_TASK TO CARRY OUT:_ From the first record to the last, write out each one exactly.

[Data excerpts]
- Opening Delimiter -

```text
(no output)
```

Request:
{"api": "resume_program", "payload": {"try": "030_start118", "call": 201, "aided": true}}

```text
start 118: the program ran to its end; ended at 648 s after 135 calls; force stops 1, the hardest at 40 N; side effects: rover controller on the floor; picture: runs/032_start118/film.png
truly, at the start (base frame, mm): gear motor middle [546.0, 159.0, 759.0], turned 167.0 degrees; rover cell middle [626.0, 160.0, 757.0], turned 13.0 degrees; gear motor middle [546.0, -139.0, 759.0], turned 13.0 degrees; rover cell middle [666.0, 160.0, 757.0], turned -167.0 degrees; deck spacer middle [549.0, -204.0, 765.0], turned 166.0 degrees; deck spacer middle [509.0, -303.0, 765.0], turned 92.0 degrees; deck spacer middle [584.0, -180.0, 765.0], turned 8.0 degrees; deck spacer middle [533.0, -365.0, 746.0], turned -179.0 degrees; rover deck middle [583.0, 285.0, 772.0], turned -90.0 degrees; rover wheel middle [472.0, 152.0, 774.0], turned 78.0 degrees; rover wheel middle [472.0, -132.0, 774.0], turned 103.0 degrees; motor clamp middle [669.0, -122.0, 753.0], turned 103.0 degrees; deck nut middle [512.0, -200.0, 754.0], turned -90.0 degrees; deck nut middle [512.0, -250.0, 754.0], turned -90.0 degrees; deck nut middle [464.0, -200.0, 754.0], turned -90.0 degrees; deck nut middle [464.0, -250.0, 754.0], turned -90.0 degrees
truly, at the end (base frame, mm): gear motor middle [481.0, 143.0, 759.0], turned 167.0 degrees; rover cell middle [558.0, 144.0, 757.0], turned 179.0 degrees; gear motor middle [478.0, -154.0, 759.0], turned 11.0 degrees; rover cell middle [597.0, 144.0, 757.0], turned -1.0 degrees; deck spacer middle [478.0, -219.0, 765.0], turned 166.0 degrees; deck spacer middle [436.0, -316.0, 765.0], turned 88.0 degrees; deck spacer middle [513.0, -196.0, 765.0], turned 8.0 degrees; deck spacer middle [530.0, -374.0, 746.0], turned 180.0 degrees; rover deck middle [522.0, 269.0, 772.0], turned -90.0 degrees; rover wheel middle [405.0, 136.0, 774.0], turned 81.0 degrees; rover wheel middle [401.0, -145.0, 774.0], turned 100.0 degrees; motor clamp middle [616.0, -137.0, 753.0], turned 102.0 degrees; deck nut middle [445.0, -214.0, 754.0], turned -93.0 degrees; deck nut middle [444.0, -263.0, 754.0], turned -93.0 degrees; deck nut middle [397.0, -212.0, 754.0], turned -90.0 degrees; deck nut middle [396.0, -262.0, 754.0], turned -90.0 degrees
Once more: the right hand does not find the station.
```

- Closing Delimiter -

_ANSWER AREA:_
```text
(no output)
```

Request:
{"api": "resume_program", "payload": {"try": "030_start118", "call": 201, "aided": true}}

```text
start 118: the program ran to its end; ended at 648 s after 135 calls; force stops 1, the hardest at 40 N; side effects: rover controller on the floor; picture: runs/032_start118/film.png
truly, at the start (base frame, mm): gear motor middle [546.0, 159.0, 759.0], turned 167.0 degrees; rover cell middle [626.0, 160.0, 757.0], turned 13.0 degrees; gear motor middle [546.0, -139.0, 759.0], turned 13.0 degrees; rover cell middle [666.0, 160.0, 757.0], turned -167.0 degrees; deck spacer middle [549.0, -204.0, 765.0], turned 166.0 degrees; deck spacer middle [509.0, -303.0, 765.0], turned 92.0 degrees; deck spacer middle [584.0, -180.0, 765.0], turned 8.0 degrees; deck spacer middle [533.0, -365.0, 746.0], turned -179.0 degrees; rover deck middle [583.0, 285.0, 772.0], turned -90.0 degrees; rover wheel middle [472.0, 152.0, 774.0], turned 78.0 degrees; rover wheel middle [472.0, -132.0, 774.0], turned 103.0 degrees; motor clamp middle [669.0, -122.0, 753.0], turned 103.0 degrees; deck nut middle [512.0, -200.0, 754.0], turned -90.0 degrees; deck nut middle [512.0, -250.0, 754.0], turned -90.0 degrees; deck nut middle [464.0, -200.0, 754.0], turned -90.0 degrees; deck nut middle [464.0, -250.0, 754.0], turned -90.0 degrees
truly, at the end (base frame, mm): gear motor middle [481.0, 143.0, 759.0], turned 167.0 degrees; rover cell middle [558.0, 144.0, 757.0], turned 179.0 degrees; gear motor middle [478.0, -154.0, 759.0], turned 11.0 degrees; rover cell middle [597.0, 144.0, 757.0], turned -1.0 degrees; deck spacer middle [478.0, -219.0, 765.0], turned 166.0 degrees; deck spacer middle [436.0, -316.0, 765.0], turned 88.0 degrees; deck spacer middle [513.0, -196.0, 765.0], turned 8.0 degrees; deck spacer middle [530.0, -374.0, 746.0], turned 180.0 degrees; rover deck middle [522.0, 269.0, 772.0], turned -90.0 degrees; rover wheel middle [405.0, 136.0, 774.0], turned 81.0 degrees; rover wheel middle [401.0, -145.0, 774.0], turned 100.0 degrees; motor clamp middle [616.0, -137.0, 753.0], turned 102.0 degrees; deck nut middle [445.0, -214.0, 754.0], turned -93.0 degrees; deck nut middle [444.0, -263.0, 754.0], turned -93.0 degrees; deck nut middle [397.0, -212.0, 754.0], turned -90.0 degrees; deck nut middle [396.0, -262.0, 754.0], turned -90.0 degrees
Once more: the right hand does not find the station.
```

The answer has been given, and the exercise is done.